João Queiroz era um grande sonhador, sonhava acordado, lembrando das
bagunças feitas na infância e buscava na memória as férias
passadas no sitio dos avós. Sonhava poder ver novamente vaga-lumes piscando
após o sol se esconder. Mas, sabia que não podia mais encontrá-los,
pois, a profusão de luzes coloridas que hoje em dia clareiam a noite
e fazem-na brilhar como se ainda fosse dia, apagaram aquelas luzinhas que piscavam
bruxuleantes por sobre os campos floridos da primavera. Aliás, isto também
lhe deixava entristecido, pois também já não podia encontrar
com tanta facilidade campos floridos como os que em sua infância alegrava-lhe
os olhos. Ele podia perceber que as cidades haviam crescido e avançaram
sobre os campos, os mesmos campos onde outrora correra, como um potrinho afoito
numa busca intensa pelas brincadeiras que hoje seu filho nem sabia que um dia
existiram.
Ao cair da noite, quando estava lá no sitio, passando as suas férias,
ficava observando o céu e contava estrelas, naquela imensidão
que parecia não ter fim, e era como um grande quadro negro, salpicado
de giz.Algumas ainda ficavam piscando seu prateado, outras eram vermelhas e
muitas eram azuis e eram tantas que logo João perdia a conta.
Agora estava a imaginar, que talvez ainda existissem lugares como aonde passava
suas férias na infância, mas, as pessoas que hoje vivem lá,
já não querem contar estrelas, nem correr atrás dos vaga-lumes,
pois tem a TV, o vídeo-cassete ou o DVD, o forno de micro-ondas e então
preferem um filminho holliwoodiano que se aluga em uma locadora qualquer, estouram
umas pipocas no eletrodoméstico e já não tem nem mais tempo
para ouvir as assustadoras histórias de mulas-sem-cabeça, sacis-pererê
e das onças bravas das caçadas que o seu avô sempre tinham
para lhe contar.
Deitado em sua cama, no apartamento apertado daquela cidade barulhenta, fria
e tão concreta, se entregava a reminiscências, e sua memória
rebuscava os sabores de sua infância e imaginava que, provavelmente muitas
pessoas já nem se lembravam do sabor dos bolinhos de chuva lambuzados
de açúcar com canela, dos bolos de fubá com coco ralado,
doces e compotas e outras receitinhas de sua avó que ele às vezes
comia até mesmo quente, com uma gulodice que até queimava a língua.

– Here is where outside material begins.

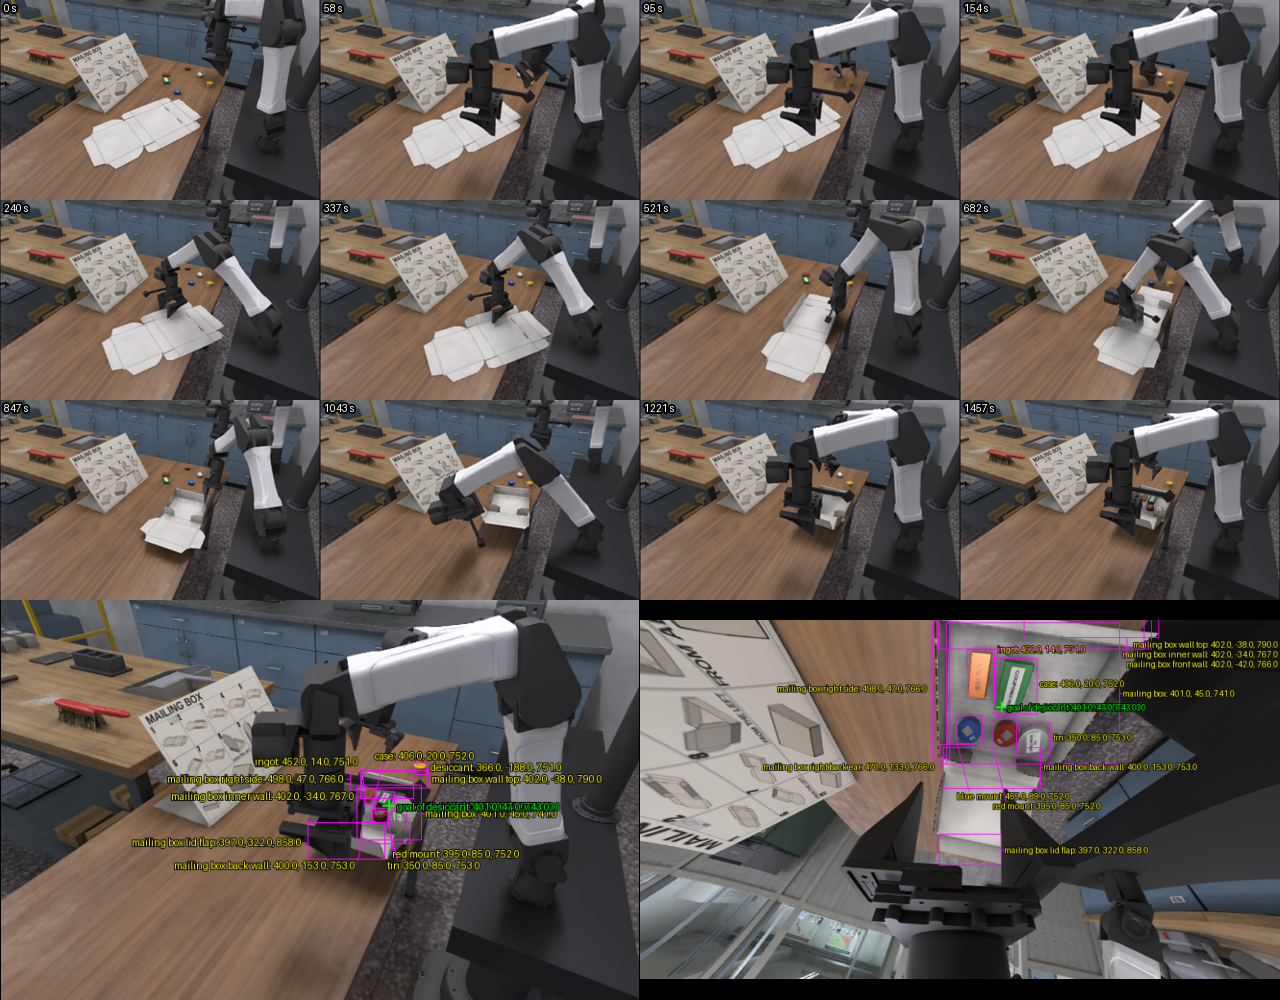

E quando o sono já se aproximava, depois de tanto sonhar acordado, chegava
a triste conclusão que tudo aquilo não passava de divagação
e elucubrações de uma mente utópica, podia viver sem estas
coisas, afinal o progresso já havia se instalado e tinha que avançar
cada dia mais, pois o universo aguardava até ansioso , pronto para ser
conquistado e certamente no espaço sideral não haveria lugar para
o fogão de lenha da vovó e as onças bravas das histórias
de seu avô e muito menos para vaga-lumes que não conseguiam sequer
se manter acesos por uma noite inteira , e ficavam acendendo e apagando como
um sinal luminoso em uma esquina movimentada da cidade grande onde morava .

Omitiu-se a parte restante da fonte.